Потом звук шагов и шорохи — шаги, как будто бы почтительно приглушенные, а на самом деле нарочито шумные, чтобы разбудить меня, если я еще сплю. Я улыбнулся про себя уловке старого мошенника.
— Понс, — приказал я, не открывая глаз, — воды! Холодной воды побыстрей и побольше. Я вчера вечером хлебнул лишнего, и в глотке у меня сухо, как в раскаленной пустыне.
— Вот зато сегодня вы и заспались, — проворчал он, подавая мне заранее приготовленную кружку с водой.
Я сел на кровати, открыл глаза и обеими руками поднес кружку к губам. Я пил и разглядывал Понса.

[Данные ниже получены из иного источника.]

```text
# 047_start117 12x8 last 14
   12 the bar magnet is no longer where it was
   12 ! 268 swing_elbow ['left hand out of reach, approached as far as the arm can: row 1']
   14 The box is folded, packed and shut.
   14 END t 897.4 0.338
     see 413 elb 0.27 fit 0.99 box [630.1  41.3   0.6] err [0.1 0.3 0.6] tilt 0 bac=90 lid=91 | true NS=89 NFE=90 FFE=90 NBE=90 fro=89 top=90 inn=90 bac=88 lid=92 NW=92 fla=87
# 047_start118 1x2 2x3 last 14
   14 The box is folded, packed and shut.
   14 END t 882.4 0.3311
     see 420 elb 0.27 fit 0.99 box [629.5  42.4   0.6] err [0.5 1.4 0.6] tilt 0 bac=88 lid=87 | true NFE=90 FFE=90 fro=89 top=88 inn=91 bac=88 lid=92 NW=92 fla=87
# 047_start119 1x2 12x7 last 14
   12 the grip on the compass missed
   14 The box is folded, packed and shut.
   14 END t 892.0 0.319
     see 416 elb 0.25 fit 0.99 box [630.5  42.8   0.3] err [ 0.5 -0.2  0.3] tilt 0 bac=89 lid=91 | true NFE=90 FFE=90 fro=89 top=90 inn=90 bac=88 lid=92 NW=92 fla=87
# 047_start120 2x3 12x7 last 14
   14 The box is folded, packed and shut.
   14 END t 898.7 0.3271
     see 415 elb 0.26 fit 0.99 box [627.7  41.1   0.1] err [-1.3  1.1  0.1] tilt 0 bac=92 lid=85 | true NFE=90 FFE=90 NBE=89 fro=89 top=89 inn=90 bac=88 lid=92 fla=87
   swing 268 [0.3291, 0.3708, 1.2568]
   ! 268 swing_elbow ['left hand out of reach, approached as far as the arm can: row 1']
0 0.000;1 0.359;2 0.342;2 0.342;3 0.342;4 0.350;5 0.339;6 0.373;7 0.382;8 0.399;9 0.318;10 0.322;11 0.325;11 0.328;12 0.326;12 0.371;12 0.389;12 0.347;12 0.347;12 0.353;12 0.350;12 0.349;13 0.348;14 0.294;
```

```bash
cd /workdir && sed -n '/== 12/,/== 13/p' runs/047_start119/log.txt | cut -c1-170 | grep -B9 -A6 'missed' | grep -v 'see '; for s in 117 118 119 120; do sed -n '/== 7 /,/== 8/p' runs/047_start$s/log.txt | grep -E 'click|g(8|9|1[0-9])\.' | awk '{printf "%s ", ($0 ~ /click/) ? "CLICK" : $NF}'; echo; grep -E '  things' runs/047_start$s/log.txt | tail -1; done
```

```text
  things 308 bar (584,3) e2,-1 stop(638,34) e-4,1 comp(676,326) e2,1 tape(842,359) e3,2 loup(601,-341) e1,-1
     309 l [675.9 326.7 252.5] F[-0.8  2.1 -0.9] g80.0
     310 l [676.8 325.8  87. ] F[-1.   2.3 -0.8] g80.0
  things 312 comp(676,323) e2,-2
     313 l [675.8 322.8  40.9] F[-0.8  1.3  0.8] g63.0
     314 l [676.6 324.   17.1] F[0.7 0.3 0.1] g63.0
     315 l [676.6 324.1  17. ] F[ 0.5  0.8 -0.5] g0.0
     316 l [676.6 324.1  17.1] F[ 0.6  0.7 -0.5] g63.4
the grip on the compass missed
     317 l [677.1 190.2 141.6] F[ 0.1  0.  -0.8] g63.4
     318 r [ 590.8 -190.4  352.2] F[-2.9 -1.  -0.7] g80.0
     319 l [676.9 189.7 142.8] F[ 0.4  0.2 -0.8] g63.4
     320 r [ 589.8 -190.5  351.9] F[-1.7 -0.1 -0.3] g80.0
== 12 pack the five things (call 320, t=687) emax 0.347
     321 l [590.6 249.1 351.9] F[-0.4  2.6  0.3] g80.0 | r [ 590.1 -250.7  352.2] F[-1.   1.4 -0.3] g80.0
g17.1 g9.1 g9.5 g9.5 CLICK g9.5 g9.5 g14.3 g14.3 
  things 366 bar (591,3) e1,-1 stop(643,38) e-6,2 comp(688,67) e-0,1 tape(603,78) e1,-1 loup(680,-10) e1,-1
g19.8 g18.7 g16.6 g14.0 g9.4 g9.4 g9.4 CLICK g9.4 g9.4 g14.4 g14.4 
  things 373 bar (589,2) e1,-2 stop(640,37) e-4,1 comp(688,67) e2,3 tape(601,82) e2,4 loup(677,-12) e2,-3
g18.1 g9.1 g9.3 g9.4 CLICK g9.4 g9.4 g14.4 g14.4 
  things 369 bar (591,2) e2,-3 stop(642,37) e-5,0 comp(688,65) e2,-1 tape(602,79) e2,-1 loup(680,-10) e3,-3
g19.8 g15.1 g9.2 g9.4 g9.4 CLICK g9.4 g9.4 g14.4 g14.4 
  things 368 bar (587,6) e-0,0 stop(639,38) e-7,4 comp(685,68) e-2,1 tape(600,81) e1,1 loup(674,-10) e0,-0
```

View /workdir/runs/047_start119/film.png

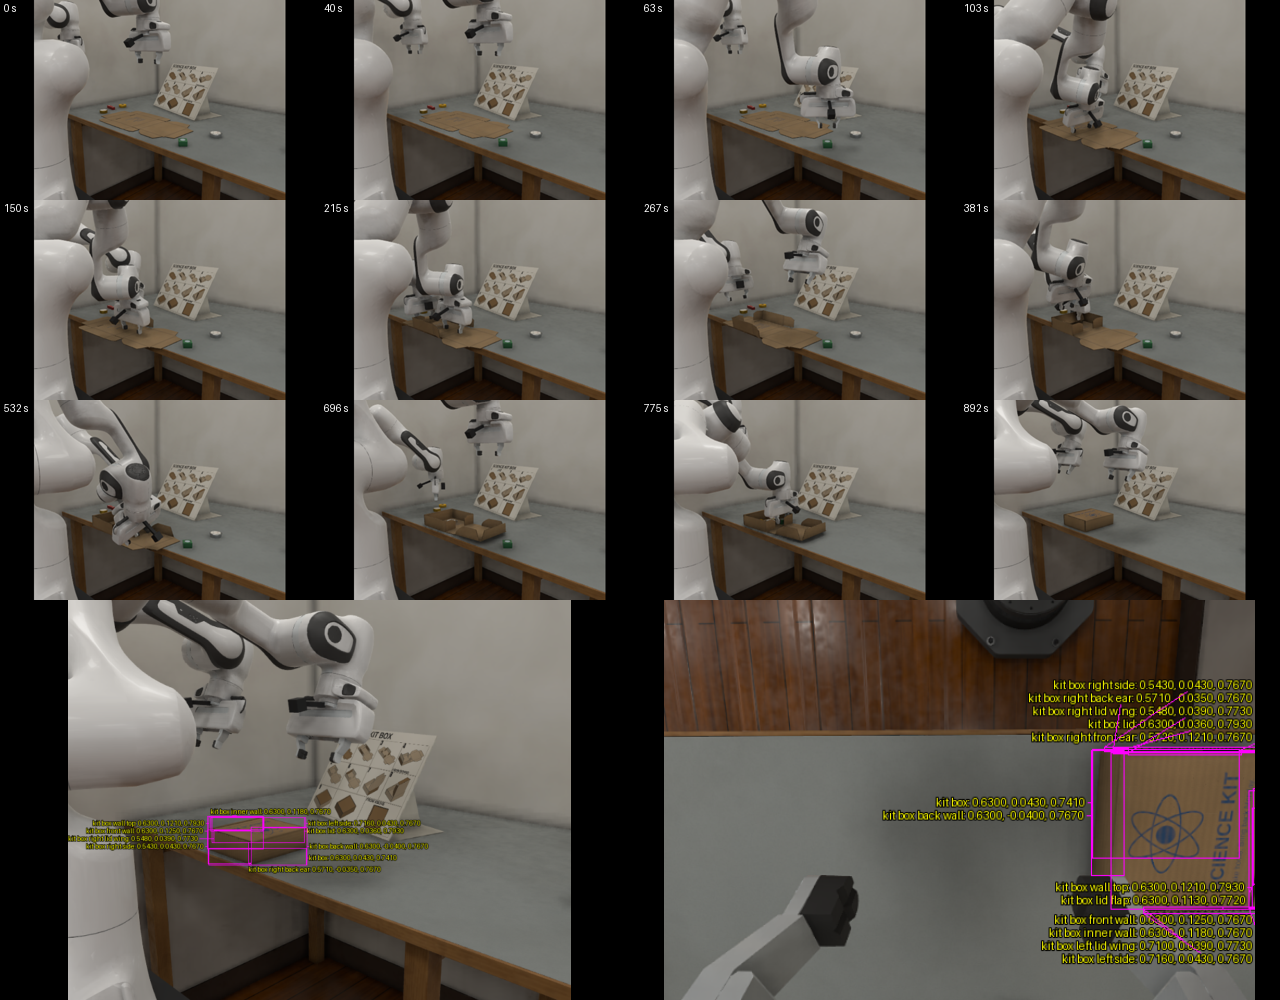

Теперь заметьте две вещи: я говорил по-французски и не сознавал, что говорю по-французски. Только много времени спустя, вернувшись в одиночку и вспоминая события, о которых я сейчас рассказываю, я вдруг понял, что все время говорил по-французски, и притом как настоящий француз. Я же, Даррел Стэндинг, тот, кто пишет эти строки в тюрьме Фолсем, в одной из камер Коридора Убийц, знаю французский язык только в объеме школьного курса, то есть кое-как читаю французские книги и журналы.
А говорить не умею совсем. Даже заказывая обед в ресторане, я не всегда правильно произносил названия блюд».
Далее идут воспоминания графа о роковой дуэли, в которой он — Гильом де Сен-Мор — был убит.
«…Бергсон [Анри (1859–1941) — французский философ, основатель интуитивизма] прав, — пишет автор повествования, — жизнь невозможно объяснить с помощью чисто рационалистских понятий. Когда Конфуций сказал: «Если мы так мало знаем о жизни, что можем мы знать о смерти?» А ведь мы и в самом деле так мало знаем о жизни, что даже не можем дать ей определение.
Мы воспринимаем жизнь только в ее внешних проявлениях — как феномен; так дикарь может воспринимать динамо-машину.
Но жизнь как ноумен для нас совершенно непостижима, мы ничего не знаем о внутренней сущности жизни.
Далее, Маринетти не прав, когда он утверждает, что материя — это единственная тайна и единственная реальность. Я утверждаю, и, как ты понимаешь читатель, утверждаю с полным на то правом, что материя — это единственная иллюзия. Конт называет мир (что в данном случае равносильно материи) великим фетишем, и я согласен с Контом.
Жизнь — вот что и реальность и тайна. Жизнь безгранично шире, чем просто различные химические соединения материи, принимающие те или иные формы. Жизнь — нечто непрекращающееся. Жизнь — это неугасающая огненная нить, связующая одну форму материи с другой. Я знаю это. Жизнь — это я сам. Я жил в десяти тысячах поколений. Я жил миллионы лет. Я обладал множеством различных тел. И я, обладатель всех этих тел, продолжал и продолжаю существовать. Я — жизнь. Я неугасимая искра, вечно сверкающая в потоке времени, изумляя и поражая, вечно творящая свою волю над бренными формами материи, которые зовутся телами и в которых я лишь временно обитаю.
Посудите сами. Вот этот мой палец, столь восприимчивый и столь чувствительный, обладающий такой тонкой и многообразной сноровкой, такой крепкий, сильный, умеющий сгибаться и разгибаться с помощью целой хитроумной системы рычагов — мышц, —
этот мой палец не есть я. Отрубите его. Я жив. Тело искалечено, но я не искалечен. Я, то есть дух [душа] по-прежнему цел. Отлично. Отрубите мне все пальцы. Я — это по-прежнему я.
Дух ничего не утратил. Отрубите мне кисти рук. Отрубите мне обе руки по самые плечи. Отрубите мне обе ноги по самые бедра. И я, несокрушимый и неразрушимый, я продолжаю существовать. Разве меня стало меньше оттого, что искалечено тело, оттого, что от него отрублены куски? Разумеется, нет. Отрежьте мне волосы.